0729 | Empire of the Sun | J. G. Ballard

Context: The kids had a club on the beach where I sat while reading this.
Once Ballard had got the likes of The Drowned World and in particular Crash out of his system, he could finally settle down and write a novel accessible to the masses. That novel was Empire of the Sun.
Many more people know it from the film adaptation by Steven Spielberg than from the novel, and that means that many people don’t know how preoccupied Ballard is with the darker side of life.
To satisfy his preoccupation with doom and gloom, there’s a corpse on virtually every page of this tale of a boy separated from his parents, roaming war-torn Shanghai in the aftermath of the Japanese post-Pearl Harbour expansion into East Asia.
While it paints an authentic image of the carnage and suffering, there’s absolutely no sympathy for anyone. In that it not only accurately portrays the viewpoint of a spoiled 10 year old product of empire, it also accurately portrays Ballard. Oh, did I mention this is semi-autobiographical?
Jamie ends up on a pile of half-dead Europeans bouncing around the back of a truck while it wends its way to one of many prison camps. The novel then follows Jamie’s jaunts around camp and, as the war ends, the surviving prisoners’ cautious explorations back in Shanghai as things return to a new, apocalyptic normal.
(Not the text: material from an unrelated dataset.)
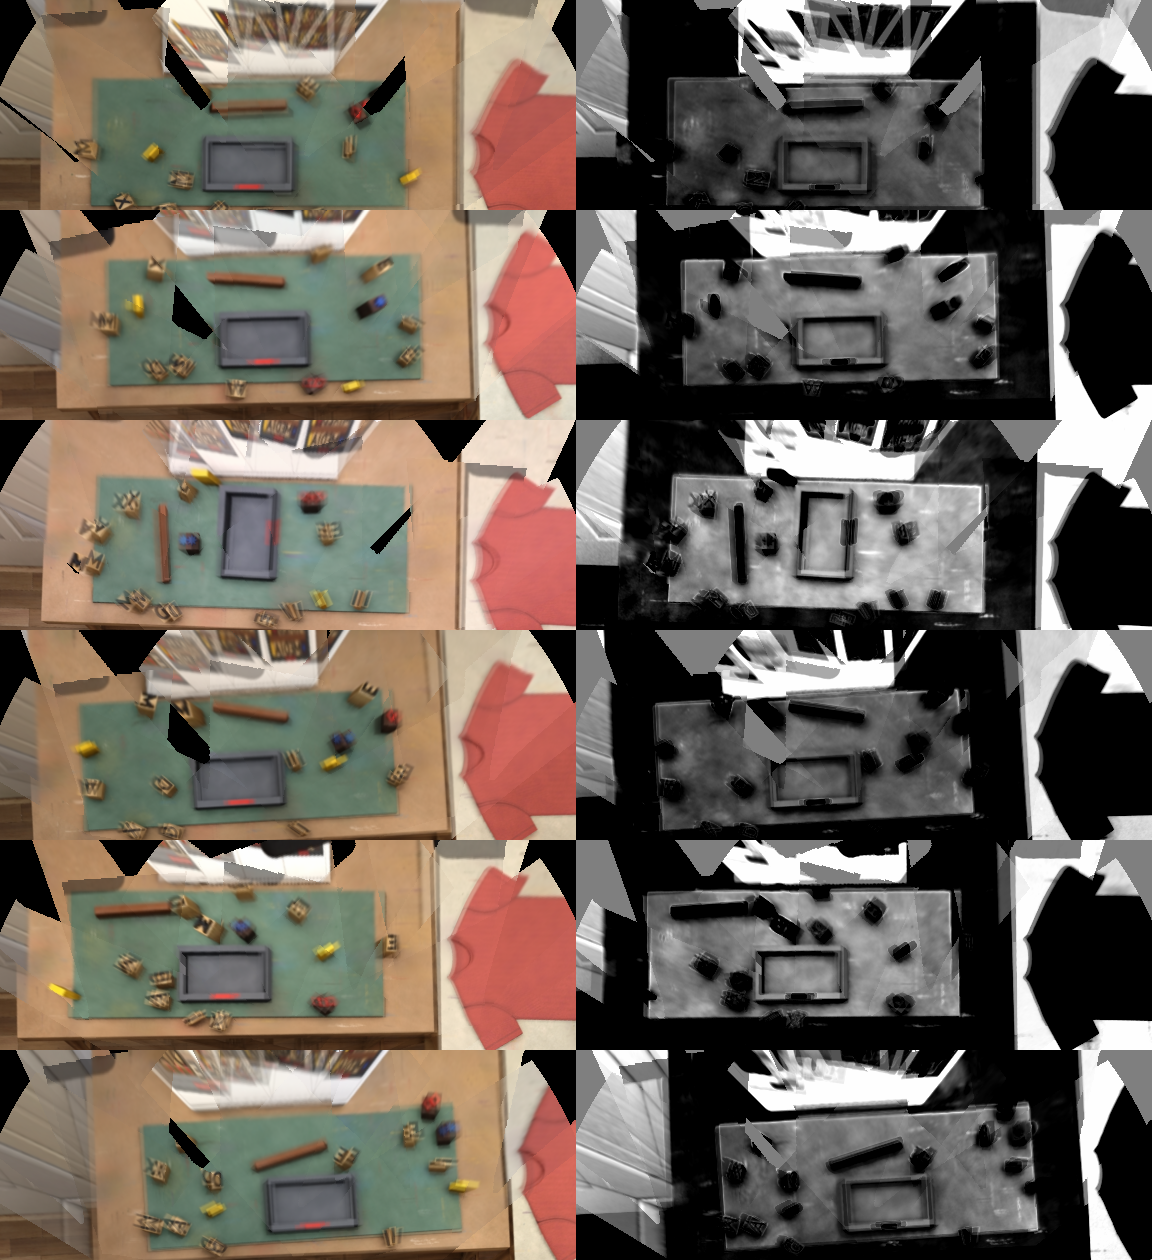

Because it’s not non-fiction, it’s hard to take this too seriously as a glimpse into history. It’s more useful as a portrayal of the horrific result of humanity applying itself. In that, it entirely fits into the Ballardian oeuvre.
If you’ve read any more of his work, you’ll get that. If you haven’t, you’re more likely to come away from it thinking that it’s a sad tale of a lost little boy rather than one in a life’s work of novels about a lost little species. But, either way, you’ll ultimately come away considering it was worth the read.